Взгляд Мак-Кормака сделался мрачным, хотя в голосе его по-прежнему звучали металлические нотки. Фелиситэ решила, что зашла слишком далеко. Она опустила ресницы и закрыла лицо ладонью.
— Я сама не знаю, что говорю. Просто… Все случилось так быстро, и я очень переживаю за отца. Почему? Почему обязательно он? За что он должен страдать? Он не фанатик и не мятежник, а тихий и мирный человек. Он любит читать, увлекается различными идеями, но он не собирался устраивать революцию.
— Иногда именно такие люди становятся наиболее опасными. — Теперь полковник Мак-Кормак, казалось, говорил мягче. — Не надо отчаиваться, мадемуазель. Тех, кто содержится под арестом, будут судить в соответствии с их поступками. Если ваш отец действительно не виновен, как вы утверждаете, это найдет свое отражение в приговоре. Его могут оправдать, или ему придется провести в тюрьме всего несколько лет.
— Несколько лет в тюрьме и конфискация всего имущества, всего того, что ему удалось нажить! Значит, я должна уповать на эту маленькую милость? Если от нее так много зависит, можно узнать, кто возьмет на себя роль судьи, в руках которого будет находиться жизнь моего отца?
Полковник впервые отвел глаза в сторону. Черты его лица сделались жесткими.
— Его будут судить сразу несколько судей в присутствии генерал-губернатора и нескольких старших офицеров.
— Не сомневаюсь, это будут испанские судьи и испанские офицеры. — Фелиситэ горько улыбнулась. — Вы тоже будете среди них, полковник?
— Да. Это мой долг.
— И что же нужно для того, — спросила она, тяжело вздохнув, — чтобы моего отца судили справедливо и беспристрастно и чтобы приговор был как можно более мягким?
Брови Мак-Кормака сошлись на переносице, он приблизился к девушке и теперь возвышался над ней, словно гора.
— Простите, мадемуазель, если я ошибаюсь, но вы хотите предложить мне взятку?

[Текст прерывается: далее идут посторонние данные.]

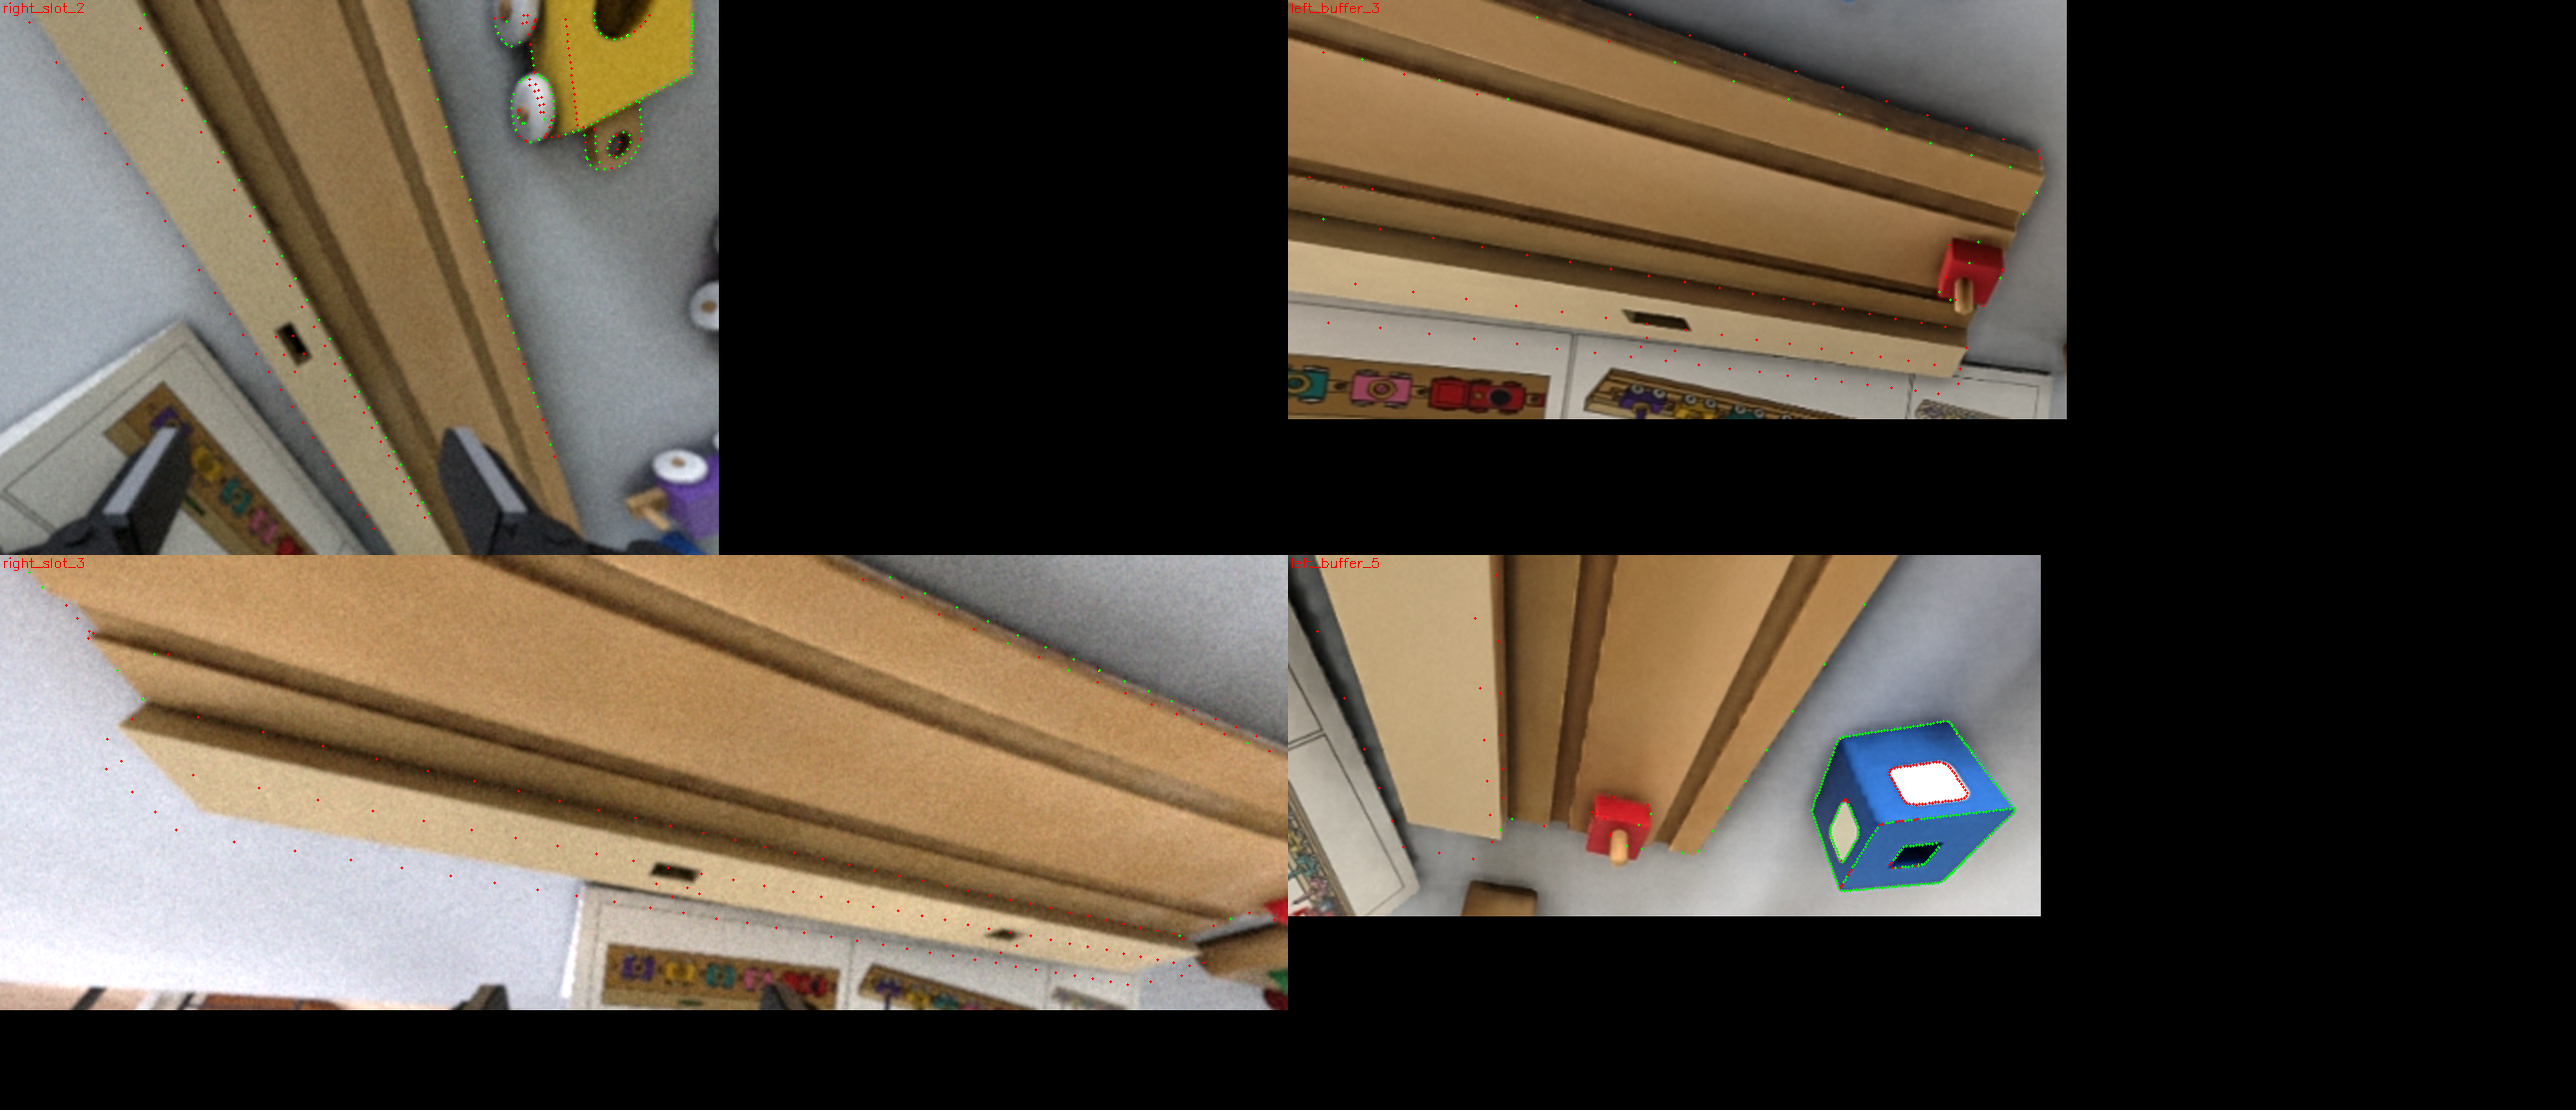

Эта мысль была не такой уж необоснованной, как могло показаться. Коррупция, продажность, оказание взаимных услуг, тайные подношения давно стали частью повседневной жизни далекой колонии, где законы, придуманные за тридевять земель с благими намерениями, не давали развиваться торговле на этих берегах. Кроме того, предыдущие губернаторы, присылаемые сюда французским правительством, гораздо больше заботились о пополнении собственного кармана или о достижении положения, позволявшего им делать дальнейшую карьеру при дворе Людовика XV, чем о честном и полезном правлении вверенными им владениями. При французских властях такую довольно грубую попытку прозондировать почву скорее всего встретили бы с наигранным возмущением и с бурными протестами, чтобы потом принять предложение с очаровательной улыбкой. Полковник улыбаться не собирался.
— Я не хотела вас оскорблять, — поспешно проговорила Фелиситэ. — Я только пыталась найти самый верный способ помочь отцу.
— Поверьте, мадемуазель, таких способов просто не существует. Хотя суд может установить степень невиновности или виновности подсудимого, его приговор утверждает генерал-губернатор как лицо, облеченное верховной властью в Луизиане. Поэтому ни вы, ни я никак не можем повлиять на окончательное решение. — Выражение лица Мак-Кормака по-прежнему оставалось жестким.